Leutkirch – Aus dem Vorstand des Fördervereins Galluskapelle Winterberg verabschiedet hat sich bei der Jahreshauptversammlung des Vereins am Freitag vergangener Woche Bärbel Fischer. Die Lehrerin a. D. war seit den Anfängen des Vereins im Jahr 2000 Schriftführerin und Öffentlichkeitsarbeiterin des Vereins – und eine treibende Kraft bei der Organisation der Veranstaltungen in der Kapelle. Nun hört sie altershalber auf. Die Jahresversammlung wählte die bisherige Beisitzerin Gerlinde Mast zur Nachfolgerin von Bärbel Fischer. Gerg Zimmer bedankte sich bei Bärbel Fischer für viele Jahre engagierter Mitarbeit und überreichte zum Abschied einen Strauß Sonnenblumen. Neu im Vorstand sind nun Rudi Patzelt, Mitglied des Kirchengemeinderats der evangelischen Kirchengemeinde Leutkirch und den Leutkircher Forstsachverständige Werner Scholtes. Der Vorstand wurde durch die einstimmige Wahl der beiden neuen Beisitzer um eine Vorstandsposition erweitert.
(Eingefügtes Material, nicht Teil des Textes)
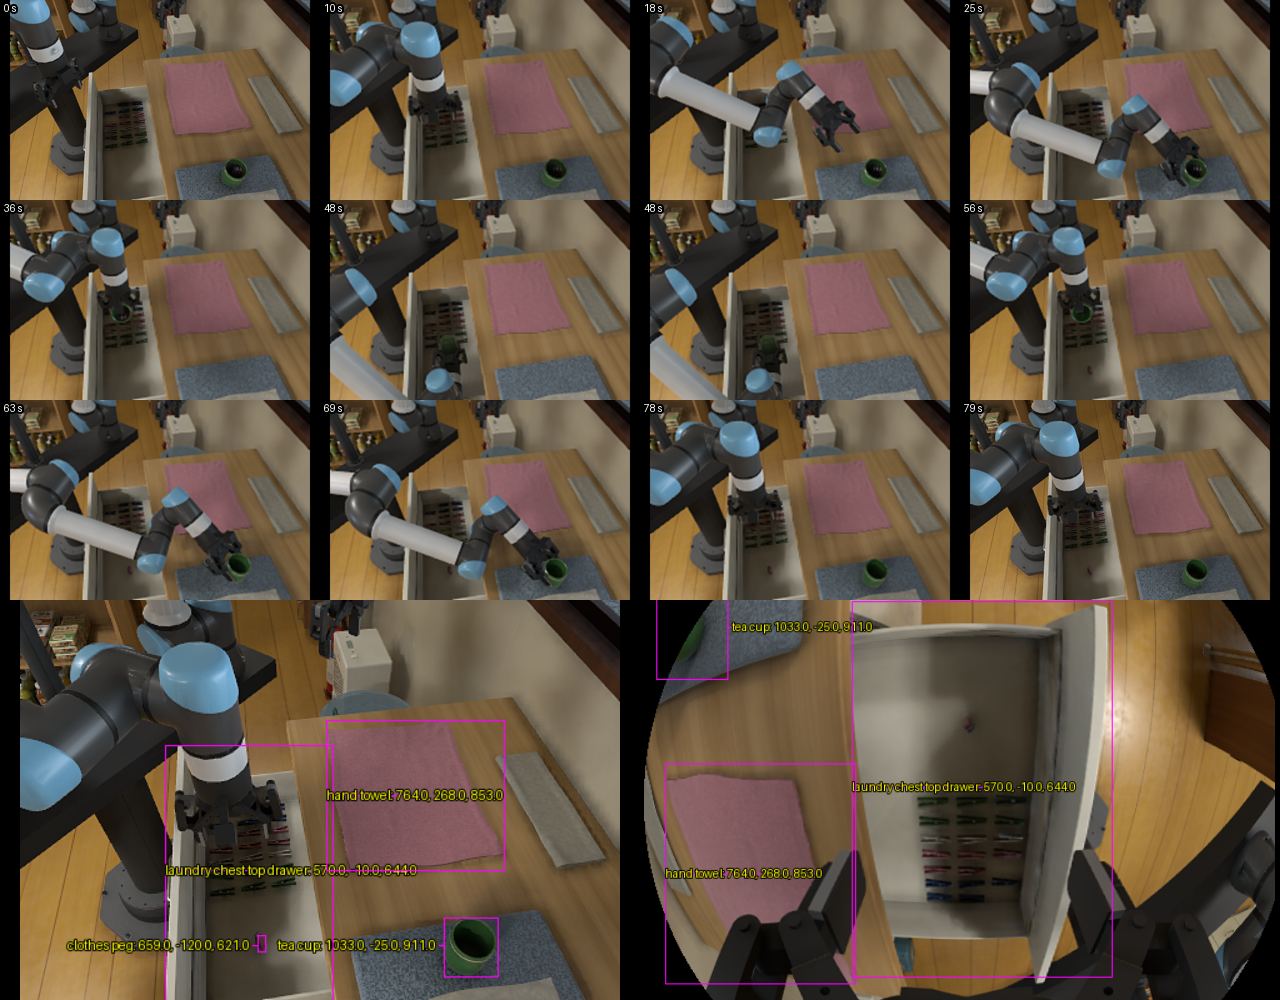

„Wir freuen uns, das Rudi Patzelt und Werner Scholtes nun der evangelischen Kirchengemeinde in unserem ökumenischen Gremium wieder mehr Gewicht geben“, sagte Georg Zimmer, der Vorsitzende des Vereins. Zimmer führt den Verein von Anbeginn, seine Stellvertreterin ist Pfarrerin Ulrike Rose, 3. Vorsitzende ist Monika Heinz, die Kasse führt Jürgen Günzler. Außerdem als Beisitzer im Vorstand des Fördervereins: Dennis Hemer, Jugendreferent der katholischen Kirchengemeinde St. Martin und vhs-Leiter Karl-Anton Maucher.

Der Förderverein zähle derzeit rund 150 Mitglieder, berichtete Zimmer. Das bedeute eine Zunahme um 14 Personen. Die Besucherzahl auf dem Winterberg habe sich auch in „Corona-Zeiten“ positiv entwickelt. Wie den Anliegenbüchern (27 Bücher seit 2000 mit rund 30.000 Einträgen) zu entnehmen ist, haben gerade in Corona-Zeiten mehr Menschen als sonst die Galluskapelle auf dem Winterberg besucht, insgesamt ergeben Hochrechnungen, dass mehr als 200.000Menschen in 22 Jahren an diesem Ort ihre Sorgen hinterlegt haben, Gott gedankt, nähe gekommen oder zur Ruhe gekommen sind.

Die zweimal verschobene Jubiläumsveranstaltung „20 Jahre Galluskapelle“ habe endlich am 3. Juli bei schönstem Wetter stattfinden können. Den gemeinsamen Gottesdienst mit Prälatin Gabriele Wulz und Weihbischof Matthäus Karrer hat Zimmer als „gelebte Ökumene“ in Erinnerung.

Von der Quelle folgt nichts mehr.